I think it also depends on what the lessons are. Some of the vocab is relatively straight forward in both readings and meanings (十六 for example as you have learned these kanji and their readings by the time you see them) so that will take up less brain power than something that doesn’t. Also, radicals only have one thing to memorize/learn, while vocab and kanji each have two.
If you power through all lessons as soon as they show up, you’ll probably remember less stuff, so you’ll have to re-learn it when you do the reviews and get them wrong, which is sort of the same to just doing the lessons later, so there really isn’t much of a difference.
I’ve been finding out that trusting my memory and doing as many lessons as possible at once has been more helpful, as I can then “digest” things in my natural rhythm in the reviews as I get them wrong. Like, I do the 17 kanji lessons at once, I miss 5 on the first round of reviews, miss one or two on the second round, but in the end it works out anyway and takes less time as if I had tried to wait.
But I’m speaking from level 7 so idk how things will be later on
No. I don’t use any reorder scripts, either for lessons or reviews. I just do all reviews as they appear in batches throughout the day. Same for lessons until they both hit 0.
This is the key thing. It all depends on what those lessons are, and how hard you find them.
I do large batches of lessons for as long as there are few exceptional readings or difficult concepts to memorize. Once I reach a certain amount, I’ll wrap up the session and come back and do more later, the next hour to spread out the reviews.
That’s it basically.
But, then again, I knew a lot of vocab from before WK. So, obviously, that = less to truly learn and memorize in one session, compared to if everything is new to you.
So, if you have a good foundation to build on, then it’s definitely possible to go fast.
But, it’s not something I recommend for beginners. People do burn out from WK and it’s best to not push yourself too much, for too long. This isn’t a sprint, but a marathon!
So you should aim for a good balance between WK and the rest of your IRL obligations and circumstances. And that balance is individual.
If as ekg, you know most of the vocabulary, wanikani is mostly just associating kanji with meaning and readings you already know, so probably you can deal with it much better than a beginner. I had almost no vocabulary in japanese when I started si it’d have been pretty hard to try and do all lessons at once and try to remember them.

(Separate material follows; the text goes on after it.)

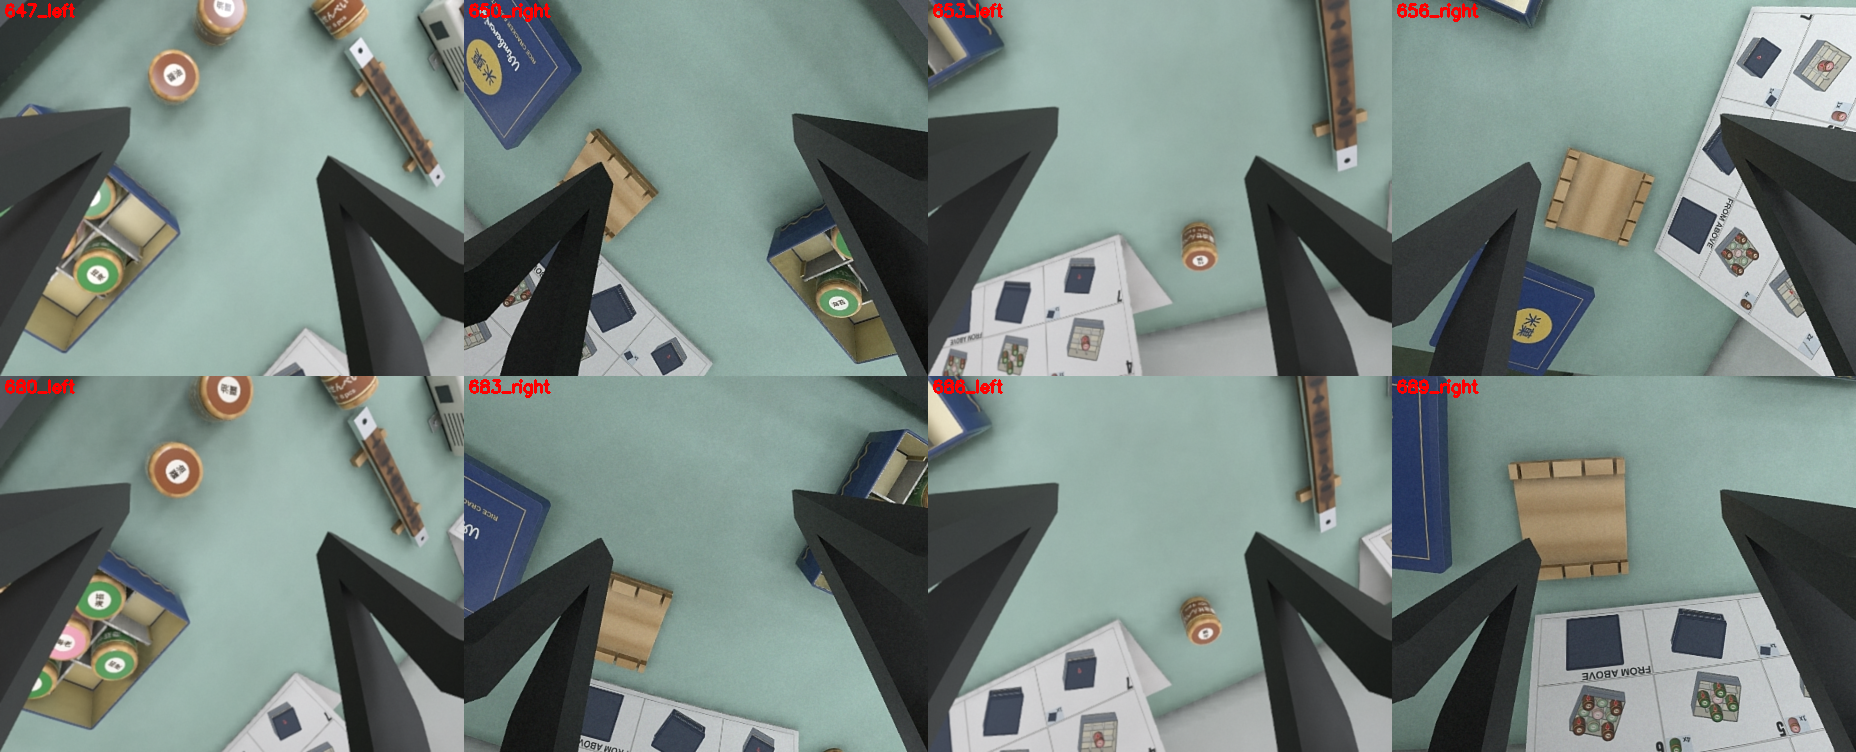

But that’s very personal, you have to figure out if you can deal with the workload or not. Many people burn out, so be careful.
Yes, absolute beginners have to take it easy. I didn’t learn everything at once when I started, many years ago.
And I certainly didn’t know all vocab that WK taught. Just a lot of them. Especially in the beginning, while later levels it’s mostly been new stuff for me.
But, by then, you know so much that the readings seems natural and it’s just easier to learn the kanji, even as they get more complex and more specific.
It’s a bit hard to explain, until you get to the lv 50s. But, essentially, you’ve mastered how to learn kanji by then. That’s part of the appeal for me with WK.
then i stand corrected, and i’m seriously impressed. ^^
I love when I know words from “before Wanikani”. But now in the 20s there is not very much I know from before. In the first 10 that was a lot more, well, pleasant
I think the key point is portioning out the lessons and reviews in chunks that are manageable. I keep seeing people posting review sessions with over a hundred reviews. I seldom do more than 30 if I can help it. Your concentration vanes after that I feel. Even just taking a 15 minute break, helps a lot.
And keeping to the SRS as slavishly as possible. So, no moving about the intervals by scheduling when to do reviews. Not sure the impact of this on my accuracy, it’s just what I do. But it makes sense to me, especially for the Apprentice intervals.
Yes, the first lessons are sometimes very simple (like numbers, days and months), so you can do more lessons and those reviews are more easy.
I do fear falling for that trap, once it gets a bit harder, and those come back. But I’ll deal with it then, first I have to make sure I can pay for the subscription
okay, so you don’t do 70 lessons in a row, but spread them out over several hours?
do you end up with reviews distributed more or less evenly over the week, or do they still kind of lump up together?
and yeah, i find those intervals important. in particular the first two reviews after 4 and 8 hours have a huge impact on how well i remember what i learned. if i know i’ll be busy at the 4 hour interval, i don’t do lessons.
Yeah. But, that means bumbs in review intensity for sure. But also days of downtime from both doing as many reviews + having no lessons. So, there is time to do other stuff.
It all comes down to what numbers of reviews you feel overwhelmed by, as in the daily count.
Doing a fixed number of lessons means a much more steady review flow.
It’s really about which you like or prefer.